Drewel and the county council have been very supportive, increasing the criminal justice budget despite loss of revenue to annexations. Drewel and his office also deserve considerable credit for working to get a new jail and facilities for the sheriff’s office — not an easy task while deciding the future of the county’s offices and other hot topics.

Still, the staffing problem is unresolved.

"The bottom line is we need money," Bart said.

That is the bottom line, but it’s not that simple. Drewel can’t throw money at the sheriff’s office to hire some new deputies and leave it at that. There’s something called the ripple effect that has to be taken into consideration. For each deputy hired, the county also has to pay for equipment, more jail beds to accommodate the arrests that deputy will make, more prosecutors to handle the cases and so on. You get the picture.
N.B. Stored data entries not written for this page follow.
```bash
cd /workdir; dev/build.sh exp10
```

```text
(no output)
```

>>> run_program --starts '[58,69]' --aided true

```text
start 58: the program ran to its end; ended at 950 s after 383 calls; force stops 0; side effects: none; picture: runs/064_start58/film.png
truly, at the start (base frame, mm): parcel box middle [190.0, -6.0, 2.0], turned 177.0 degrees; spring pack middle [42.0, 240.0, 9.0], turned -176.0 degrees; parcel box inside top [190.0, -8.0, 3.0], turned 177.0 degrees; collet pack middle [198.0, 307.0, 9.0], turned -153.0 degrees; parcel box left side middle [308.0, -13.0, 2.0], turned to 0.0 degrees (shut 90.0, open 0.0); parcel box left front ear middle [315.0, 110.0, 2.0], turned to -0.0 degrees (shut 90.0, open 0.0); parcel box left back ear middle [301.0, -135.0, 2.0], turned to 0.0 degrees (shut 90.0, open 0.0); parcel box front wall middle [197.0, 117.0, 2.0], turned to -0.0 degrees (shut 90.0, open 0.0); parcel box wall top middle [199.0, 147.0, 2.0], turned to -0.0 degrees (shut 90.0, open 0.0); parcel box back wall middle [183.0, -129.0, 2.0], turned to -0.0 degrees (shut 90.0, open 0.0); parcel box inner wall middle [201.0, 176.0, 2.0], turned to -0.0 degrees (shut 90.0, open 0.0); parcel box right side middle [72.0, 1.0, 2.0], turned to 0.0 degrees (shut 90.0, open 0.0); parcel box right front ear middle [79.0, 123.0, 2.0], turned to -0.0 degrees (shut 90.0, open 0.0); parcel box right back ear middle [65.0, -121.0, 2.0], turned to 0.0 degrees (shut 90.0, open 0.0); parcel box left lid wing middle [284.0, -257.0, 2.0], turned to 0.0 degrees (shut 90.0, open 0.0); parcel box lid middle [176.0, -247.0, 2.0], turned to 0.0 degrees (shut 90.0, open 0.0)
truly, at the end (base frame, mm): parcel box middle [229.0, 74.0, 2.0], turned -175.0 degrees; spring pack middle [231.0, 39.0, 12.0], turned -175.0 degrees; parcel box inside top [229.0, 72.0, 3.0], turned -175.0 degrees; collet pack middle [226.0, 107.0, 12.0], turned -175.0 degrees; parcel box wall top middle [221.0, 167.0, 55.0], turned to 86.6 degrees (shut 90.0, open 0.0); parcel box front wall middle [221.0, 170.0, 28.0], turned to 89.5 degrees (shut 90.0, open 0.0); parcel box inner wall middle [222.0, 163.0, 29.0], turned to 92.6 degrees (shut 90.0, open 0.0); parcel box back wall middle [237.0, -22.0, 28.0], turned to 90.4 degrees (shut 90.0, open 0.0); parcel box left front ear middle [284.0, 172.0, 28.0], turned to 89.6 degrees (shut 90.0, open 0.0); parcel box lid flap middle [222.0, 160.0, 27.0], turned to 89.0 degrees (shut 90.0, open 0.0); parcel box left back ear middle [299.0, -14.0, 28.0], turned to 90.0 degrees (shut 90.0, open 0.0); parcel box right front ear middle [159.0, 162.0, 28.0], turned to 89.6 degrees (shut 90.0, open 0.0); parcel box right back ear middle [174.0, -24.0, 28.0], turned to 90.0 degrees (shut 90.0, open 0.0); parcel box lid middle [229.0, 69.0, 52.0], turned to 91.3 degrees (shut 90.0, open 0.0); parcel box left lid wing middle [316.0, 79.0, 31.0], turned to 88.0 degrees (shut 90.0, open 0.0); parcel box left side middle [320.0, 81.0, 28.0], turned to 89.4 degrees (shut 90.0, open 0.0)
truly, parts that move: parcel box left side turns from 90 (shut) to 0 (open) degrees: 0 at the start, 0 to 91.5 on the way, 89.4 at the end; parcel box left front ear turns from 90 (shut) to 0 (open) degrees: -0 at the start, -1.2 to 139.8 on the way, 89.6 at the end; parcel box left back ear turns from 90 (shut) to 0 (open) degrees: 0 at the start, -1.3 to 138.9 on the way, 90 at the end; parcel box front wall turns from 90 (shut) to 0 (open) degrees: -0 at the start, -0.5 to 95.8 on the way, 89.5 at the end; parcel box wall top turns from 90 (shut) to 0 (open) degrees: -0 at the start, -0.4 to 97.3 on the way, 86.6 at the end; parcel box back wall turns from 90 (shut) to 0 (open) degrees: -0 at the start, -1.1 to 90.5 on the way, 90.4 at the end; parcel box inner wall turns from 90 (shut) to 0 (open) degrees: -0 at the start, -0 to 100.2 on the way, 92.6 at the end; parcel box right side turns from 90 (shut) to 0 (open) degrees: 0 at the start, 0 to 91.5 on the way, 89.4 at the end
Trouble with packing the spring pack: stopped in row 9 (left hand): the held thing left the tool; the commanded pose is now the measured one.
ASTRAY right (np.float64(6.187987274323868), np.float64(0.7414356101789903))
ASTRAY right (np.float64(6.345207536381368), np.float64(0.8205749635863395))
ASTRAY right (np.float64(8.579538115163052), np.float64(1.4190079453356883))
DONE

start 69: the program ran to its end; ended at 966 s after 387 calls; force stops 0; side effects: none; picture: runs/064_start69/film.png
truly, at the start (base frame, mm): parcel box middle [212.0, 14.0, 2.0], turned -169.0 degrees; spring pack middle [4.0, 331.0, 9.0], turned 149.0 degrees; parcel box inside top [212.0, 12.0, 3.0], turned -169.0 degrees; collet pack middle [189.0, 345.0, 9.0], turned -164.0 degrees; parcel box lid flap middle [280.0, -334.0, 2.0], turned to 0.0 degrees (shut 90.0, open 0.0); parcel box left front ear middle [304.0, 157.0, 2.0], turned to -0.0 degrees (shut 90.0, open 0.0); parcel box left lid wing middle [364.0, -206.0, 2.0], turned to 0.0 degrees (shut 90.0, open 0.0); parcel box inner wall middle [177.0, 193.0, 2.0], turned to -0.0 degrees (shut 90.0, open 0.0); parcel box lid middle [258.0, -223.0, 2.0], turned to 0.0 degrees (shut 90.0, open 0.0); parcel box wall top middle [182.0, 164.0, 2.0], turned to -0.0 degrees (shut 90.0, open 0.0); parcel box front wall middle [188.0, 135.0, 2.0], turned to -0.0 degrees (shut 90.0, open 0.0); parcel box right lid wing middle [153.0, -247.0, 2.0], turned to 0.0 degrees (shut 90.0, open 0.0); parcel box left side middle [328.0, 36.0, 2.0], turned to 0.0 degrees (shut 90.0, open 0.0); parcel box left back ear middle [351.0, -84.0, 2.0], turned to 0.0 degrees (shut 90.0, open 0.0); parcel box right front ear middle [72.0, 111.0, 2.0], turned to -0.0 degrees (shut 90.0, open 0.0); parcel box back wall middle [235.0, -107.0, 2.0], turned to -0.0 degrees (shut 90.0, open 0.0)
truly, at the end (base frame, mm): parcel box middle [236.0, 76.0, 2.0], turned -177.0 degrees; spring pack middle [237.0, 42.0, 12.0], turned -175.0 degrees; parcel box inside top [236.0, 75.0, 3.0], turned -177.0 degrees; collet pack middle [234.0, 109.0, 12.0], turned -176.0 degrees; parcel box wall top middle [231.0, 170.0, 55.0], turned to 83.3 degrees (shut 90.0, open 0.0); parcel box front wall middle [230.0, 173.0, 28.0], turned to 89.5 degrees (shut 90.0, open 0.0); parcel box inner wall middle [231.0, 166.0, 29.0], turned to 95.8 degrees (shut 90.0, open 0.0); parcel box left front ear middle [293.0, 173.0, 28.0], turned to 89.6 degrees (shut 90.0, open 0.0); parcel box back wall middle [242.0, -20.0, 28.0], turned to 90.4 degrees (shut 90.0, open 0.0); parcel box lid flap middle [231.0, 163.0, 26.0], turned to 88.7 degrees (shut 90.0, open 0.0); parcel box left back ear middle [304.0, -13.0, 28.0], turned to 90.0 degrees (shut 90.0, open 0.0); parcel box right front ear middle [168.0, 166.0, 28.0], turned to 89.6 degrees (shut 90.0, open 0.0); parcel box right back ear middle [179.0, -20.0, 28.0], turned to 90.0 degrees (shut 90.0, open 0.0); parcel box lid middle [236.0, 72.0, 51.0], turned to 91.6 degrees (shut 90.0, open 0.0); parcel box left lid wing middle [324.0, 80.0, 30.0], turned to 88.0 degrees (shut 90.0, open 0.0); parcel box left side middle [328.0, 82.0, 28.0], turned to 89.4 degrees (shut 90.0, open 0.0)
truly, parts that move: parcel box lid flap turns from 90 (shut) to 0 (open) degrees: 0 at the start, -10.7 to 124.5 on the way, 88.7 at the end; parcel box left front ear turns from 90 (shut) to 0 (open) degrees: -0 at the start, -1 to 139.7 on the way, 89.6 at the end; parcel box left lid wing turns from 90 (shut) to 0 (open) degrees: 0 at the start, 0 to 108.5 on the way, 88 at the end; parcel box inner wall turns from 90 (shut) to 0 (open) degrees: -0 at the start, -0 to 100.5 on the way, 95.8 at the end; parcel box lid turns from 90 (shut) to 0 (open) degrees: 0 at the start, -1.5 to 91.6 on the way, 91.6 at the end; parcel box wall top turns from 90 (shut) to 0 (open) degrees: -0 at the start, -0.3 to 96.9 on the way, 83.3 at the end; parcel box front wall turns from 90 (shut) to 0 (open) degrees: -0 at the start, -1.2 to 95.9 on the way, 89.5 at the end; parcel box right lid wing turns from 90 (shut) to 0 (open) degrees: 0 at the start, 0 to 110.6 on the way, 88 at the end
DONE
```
Bart is right about one thing. "The whole system has to be made well at the same time. There’s the problem. It’s a huge hot potato. It’s getting worse because of the growth."

It’s time for the county to toss the hot potato to the people. County officials cringe at the thought of even hinting at a special levy to address criminal justice problems in our area. And they should. Tax increases should always be a last option.

We’re all going to have to make up our minds. Either we all (including incorporated residents who benefit considerably from county government services) want improved criminal justice services in Snohomish County or we’re going to stop complaining about the lack of it.

Read our lips: No new taxes may mean too few deputies.